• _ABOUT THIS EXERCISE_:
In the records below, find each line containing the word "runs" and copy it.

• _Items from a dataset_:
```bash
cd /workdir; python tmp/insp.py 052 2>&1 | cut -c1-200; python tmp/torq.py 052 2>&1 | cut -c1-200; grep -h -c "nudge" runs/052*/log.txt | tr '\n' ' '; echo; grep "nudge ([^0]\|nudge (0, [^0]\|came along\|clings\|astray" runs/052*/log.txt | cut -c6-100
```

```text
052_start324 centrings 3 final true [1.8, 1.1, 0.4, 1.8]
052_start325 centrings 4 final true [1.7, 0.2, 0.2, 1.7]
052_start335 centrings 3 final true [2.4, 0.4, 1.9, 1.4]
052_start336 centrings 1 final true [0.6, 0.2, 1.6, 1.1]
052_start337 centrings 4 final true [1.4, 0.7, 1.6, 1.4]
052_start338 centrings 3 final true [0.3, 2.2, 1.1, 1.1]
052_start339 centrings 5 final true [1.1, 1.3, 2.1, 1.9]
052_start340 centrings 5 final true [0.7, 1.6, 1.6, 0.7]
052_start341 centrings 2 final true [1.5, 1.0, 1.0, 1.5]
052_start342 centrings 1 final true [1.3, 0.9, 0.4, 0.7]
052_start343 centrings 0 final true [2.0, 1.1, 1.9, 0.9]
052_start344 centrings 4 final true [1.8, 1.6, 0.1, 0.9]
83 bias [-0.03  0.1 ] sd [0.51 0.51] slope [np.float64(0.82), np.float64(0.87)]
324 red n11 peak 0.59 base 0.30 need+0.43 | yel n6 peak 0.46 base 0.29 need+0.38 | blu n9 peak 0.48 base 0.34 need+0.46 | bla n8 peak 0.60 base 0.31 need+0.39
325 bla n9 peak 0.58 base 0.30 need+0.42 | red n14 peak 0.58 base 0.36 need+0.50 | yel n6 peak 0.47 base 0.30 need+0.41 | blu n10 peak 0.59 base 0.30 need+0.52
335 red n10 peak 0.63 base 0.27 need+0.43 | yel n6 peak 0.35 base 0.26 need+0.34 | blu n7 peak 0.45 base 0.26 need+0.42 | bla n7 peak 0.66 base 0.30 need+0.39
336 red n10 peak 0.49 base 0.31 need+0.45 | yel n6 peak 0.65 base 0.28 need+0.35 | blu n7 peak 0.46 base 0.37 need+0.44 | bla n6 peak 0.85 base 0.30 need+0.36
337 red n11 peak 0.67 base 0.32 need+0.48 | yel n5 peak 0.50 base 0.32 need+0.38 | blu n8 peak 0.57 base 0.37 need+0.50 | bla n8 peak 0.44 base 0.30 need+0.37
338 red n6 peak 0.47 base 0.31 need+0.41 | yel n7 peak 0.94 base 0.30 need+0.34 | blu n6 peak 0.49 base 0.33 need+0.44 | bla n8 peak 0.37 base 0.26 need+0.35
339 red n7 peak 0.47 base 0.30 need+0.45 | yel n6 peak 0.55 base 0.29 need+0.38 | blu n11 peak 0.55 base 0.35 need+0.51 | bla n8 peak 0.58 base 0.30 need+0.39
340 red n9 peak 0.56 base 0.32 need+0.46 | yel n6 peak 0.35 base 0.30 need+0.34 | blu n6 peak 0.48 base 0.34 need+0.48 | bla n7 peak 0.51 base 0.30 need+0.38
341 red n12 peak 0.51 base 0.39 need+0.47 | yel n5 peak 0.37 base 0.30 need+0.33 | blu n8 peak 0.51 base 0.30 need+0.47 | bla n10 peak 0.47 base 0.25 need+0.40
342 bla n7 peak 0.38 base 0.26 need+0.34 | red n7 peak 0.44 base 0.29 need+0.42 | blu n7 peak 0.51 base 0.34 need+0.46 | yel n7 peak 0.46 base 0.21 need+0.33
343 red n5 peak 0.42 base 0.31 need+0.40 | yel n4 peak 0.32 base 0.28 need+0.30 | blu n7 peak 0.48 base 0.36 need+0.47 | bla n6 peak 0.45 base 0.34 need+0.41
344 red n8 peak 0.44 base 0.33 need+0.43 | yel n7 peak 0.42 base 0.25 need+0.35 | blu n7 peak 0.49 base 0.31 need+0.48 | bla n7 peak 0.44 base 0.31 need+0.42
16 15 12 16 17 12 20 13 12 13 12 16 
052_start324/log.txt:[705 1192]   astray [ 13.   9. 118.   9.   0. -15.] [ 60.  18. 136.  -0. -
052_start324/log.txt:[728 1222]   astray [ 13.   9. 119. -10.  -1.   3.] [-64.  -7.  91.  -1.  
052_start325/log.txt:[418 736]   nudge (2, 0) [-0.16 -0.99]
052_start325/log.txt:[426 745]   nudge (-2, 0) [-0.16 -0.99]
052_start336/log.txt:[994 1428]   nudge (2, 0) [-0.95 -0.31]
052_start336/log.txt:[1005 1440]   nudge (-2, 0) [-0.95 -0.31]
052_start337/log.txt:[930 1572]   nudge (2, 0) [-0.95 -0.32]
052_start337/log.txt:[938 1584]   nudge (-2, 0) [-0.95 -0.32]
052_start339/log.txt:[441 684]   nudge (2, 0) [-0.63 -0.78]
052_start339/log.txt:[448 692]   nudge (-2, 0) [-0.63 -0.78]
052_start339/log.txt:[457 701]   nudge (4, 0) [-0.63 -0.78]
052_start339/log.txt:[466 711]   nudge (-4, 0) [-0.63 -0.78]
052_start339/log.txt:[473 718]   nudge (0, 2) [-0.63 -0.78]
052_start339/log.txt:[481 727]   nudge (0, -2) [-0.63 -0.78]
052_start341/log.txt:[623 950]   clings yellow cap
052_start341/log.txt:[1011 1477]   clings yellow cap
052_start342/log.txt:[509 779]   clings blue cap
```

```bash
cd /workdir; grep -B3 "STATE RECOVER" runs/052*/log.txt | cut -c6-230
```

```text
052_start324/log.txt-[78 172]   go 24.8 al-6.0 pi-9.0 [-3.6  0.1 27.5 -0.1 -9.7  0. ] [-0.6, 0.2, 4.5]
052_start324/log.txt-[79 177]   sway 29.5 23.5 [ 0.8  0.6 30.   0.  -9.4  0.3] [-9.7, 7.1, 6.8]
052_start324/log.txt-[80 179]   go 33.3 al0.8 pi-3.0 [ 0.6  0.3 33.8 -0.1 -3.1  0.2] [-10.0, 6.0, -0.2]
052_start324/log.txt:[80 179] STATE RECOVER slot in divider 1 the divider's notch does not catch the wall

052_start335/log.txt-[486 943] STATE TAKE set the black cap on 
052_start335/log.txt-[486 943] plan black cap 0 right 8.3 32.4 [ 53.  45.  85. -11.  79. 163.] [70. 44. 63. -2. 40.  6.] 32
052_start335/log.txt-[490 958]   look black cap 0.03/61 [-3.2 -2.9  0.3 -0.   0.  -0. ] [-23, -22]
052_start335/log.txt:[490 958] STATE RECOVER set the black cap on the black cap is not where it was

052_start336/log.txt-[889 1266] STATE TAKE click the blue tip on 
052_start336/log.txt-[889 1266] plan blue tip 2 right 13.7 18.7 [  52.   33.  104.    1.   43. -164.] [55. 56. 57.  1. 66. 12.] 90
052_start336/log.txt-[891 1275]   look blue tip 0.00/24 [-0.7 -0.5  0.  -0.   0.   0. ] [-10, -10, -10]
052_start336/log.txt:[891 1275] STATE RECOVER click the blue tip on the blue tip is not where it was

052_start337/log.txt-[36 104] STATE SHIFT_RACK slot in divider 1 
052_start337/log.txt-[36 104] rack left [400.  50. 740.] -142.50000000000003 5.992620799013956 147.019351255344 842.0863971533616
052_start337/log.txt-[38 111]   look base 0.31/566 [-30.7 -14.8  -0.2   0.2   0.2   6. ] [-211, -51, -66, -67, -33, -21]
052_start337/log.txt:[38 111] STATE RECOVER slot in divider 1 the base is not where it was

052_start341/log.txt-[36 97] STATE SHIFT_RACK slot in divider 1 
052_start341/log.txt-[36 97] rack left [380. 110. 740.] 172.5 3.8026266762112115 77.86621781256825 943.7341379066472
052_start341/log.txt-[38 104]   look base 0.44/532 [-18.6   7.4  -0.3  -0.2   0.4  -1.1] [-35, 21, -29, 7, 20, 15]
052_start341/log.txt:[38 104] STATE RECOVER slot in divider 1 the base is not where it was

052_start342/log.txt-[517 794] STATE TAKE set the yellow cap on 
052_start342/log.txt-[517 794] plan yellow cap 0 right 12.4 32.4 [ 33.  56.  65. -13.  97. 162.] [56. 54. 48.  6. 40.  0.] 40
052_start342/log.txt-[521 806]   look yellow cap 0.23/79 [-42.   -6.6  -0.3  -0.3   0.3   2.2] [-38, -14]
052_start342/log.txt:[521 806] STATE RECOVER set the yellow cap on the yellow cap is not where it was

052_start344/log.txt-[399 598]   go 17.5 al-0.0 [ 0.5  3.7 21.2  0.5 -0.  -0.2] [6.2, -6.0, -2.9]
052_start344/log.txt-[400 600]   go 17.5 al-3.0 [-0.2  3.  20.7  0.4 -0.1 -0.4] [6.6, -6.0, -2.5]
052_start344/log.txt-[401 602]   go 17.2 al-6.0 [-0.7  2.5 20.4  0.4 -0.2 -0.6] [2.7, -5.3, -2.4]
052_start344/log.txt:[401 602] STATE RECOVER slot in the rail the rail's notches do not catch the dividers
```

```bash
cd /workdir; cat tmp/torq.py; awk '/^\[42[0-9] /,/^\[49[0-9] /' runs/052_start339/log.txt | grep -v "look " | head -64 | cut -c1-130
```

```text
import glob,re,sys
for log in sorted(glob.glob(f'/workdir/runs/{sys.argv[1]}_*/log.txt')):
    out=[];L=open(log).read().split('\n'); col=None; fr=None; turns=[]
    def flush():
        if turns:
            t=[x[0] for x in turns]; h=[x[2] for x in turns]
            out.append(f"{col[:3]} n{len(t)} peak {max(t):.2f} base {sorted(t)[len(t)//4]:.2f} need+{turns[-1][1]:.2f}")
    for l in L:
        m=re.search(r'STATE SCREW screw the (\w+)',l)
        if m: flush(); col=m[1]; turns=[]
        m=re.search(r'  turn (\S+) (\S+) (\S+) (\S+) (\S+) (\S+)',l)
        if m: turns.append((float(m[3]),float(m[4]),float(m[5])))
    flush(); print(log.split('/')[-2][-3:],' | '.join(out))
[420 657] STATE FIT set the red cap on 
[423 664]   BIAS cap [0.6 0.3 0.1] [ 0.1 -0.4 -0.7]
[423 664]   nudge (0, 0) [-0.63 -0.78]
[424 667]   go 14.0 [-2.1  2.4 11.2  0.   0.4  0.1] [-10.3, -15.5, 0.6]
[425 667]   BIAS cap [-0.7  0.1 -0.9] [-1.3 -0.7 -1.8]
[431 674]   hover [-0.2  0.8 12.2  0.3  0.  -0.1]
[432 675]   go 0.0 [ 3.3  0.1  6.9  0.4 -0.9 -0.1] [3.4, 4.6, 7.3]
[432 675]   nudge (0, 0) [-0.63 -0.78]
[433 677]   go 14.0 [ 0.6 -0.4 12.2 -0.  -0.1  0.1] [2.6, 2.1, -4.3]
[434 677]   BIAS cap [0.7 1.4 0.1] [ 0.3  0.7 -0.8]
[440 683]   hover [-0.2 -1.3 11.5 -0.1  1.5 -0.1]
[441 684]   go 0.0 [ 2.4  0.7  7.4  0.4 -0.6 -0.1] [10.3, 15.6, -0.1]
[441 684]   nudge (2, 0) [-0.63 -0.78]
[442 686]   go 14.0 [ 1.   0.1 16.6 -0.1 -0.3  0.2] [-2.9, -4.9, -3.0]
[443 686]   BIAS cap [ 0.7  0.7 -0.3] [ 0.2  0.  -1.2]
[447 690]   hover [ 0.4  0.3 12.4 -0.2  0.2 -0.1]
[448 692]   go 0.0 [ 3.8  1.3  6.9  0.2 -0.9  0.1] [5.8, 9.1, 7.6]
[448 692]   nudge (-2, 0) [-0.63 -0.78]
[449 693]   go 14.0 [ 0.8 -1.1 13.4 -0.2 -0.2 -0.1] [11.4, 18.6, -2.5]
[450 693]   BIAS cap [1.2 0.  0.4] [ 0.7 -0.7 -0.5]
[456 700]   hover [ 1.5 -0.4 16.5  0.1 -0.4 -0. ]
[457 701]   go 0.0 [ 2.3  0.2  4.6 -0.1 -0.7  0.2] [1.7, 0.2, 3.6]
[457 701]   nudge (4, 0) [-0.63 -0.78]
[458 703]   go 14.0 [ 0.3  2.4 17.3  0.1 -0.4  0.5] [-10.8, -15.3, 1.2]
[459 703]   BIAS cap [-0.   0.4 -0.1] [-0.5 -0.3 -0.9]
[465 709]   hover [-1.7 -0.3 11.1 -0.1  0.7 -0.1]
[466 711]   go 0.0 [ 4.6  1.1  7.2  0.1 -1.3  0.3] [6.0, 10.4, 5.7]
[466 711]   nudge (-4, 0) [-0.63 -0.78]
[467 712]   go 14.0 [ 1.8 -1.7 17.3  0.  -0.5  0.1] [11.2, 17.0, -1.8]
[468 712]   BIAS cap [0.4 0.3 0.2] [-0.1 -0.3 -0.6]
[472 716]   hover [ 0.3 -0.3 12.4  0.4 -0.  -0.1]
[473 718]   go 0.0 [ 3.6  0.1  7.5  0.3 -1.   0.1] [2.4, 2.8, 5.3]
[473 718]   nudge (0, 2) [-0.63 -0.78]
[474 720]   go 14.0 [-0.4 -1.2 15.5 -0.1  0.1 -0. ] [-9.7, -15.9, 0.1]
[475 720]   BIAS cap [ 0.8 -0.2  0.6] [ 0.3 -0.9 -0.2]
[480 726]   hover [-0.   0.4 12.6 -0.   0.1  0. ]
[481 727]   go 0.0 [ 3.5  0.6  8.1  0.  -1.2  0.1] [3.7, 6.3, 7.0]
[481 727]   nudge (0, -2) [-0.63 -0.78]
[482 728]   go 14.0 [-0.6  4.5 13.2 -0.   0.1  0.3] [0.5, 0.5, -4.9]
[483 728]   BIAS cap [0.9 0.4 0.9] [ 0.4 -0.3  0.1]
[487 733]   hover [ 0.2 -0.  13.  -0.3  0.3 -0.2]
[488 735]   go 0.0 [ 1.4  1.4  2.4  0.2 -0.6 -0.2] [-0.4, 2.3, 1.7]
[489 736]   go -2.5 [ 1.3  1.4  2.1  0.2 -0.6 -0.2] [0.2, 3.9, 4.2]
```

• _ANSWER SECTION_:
cd /workdir; python tmp/insp.py 052 2>&1 | cut -c1-200; python tmp/torq.py 052 2>&1 | cut -c1-200; grep -h -c "nudge" runs/052*/log.txt | tr '\n' ' '; echo; grep "nudge ([^0]\|nudge (0, [^0]\|came along\|clings\|astray" runs/052*/log.txt | cut -c6-100
cd /workdir; grep -B3 "STATE RECOVER" runs/052*/log.txt | cut -c6-230
cd /workdir; cat tmp/torq.py; awk '/^\[42[0-9] /,/^\[49[0-9] /' runs/052_start339/log.txt | grep -v "look " | head -64 | cut -c1-130
for log in sorted(glob.glob(f'/workdir/runs/{sys.argv[1]}_*/log.txt')):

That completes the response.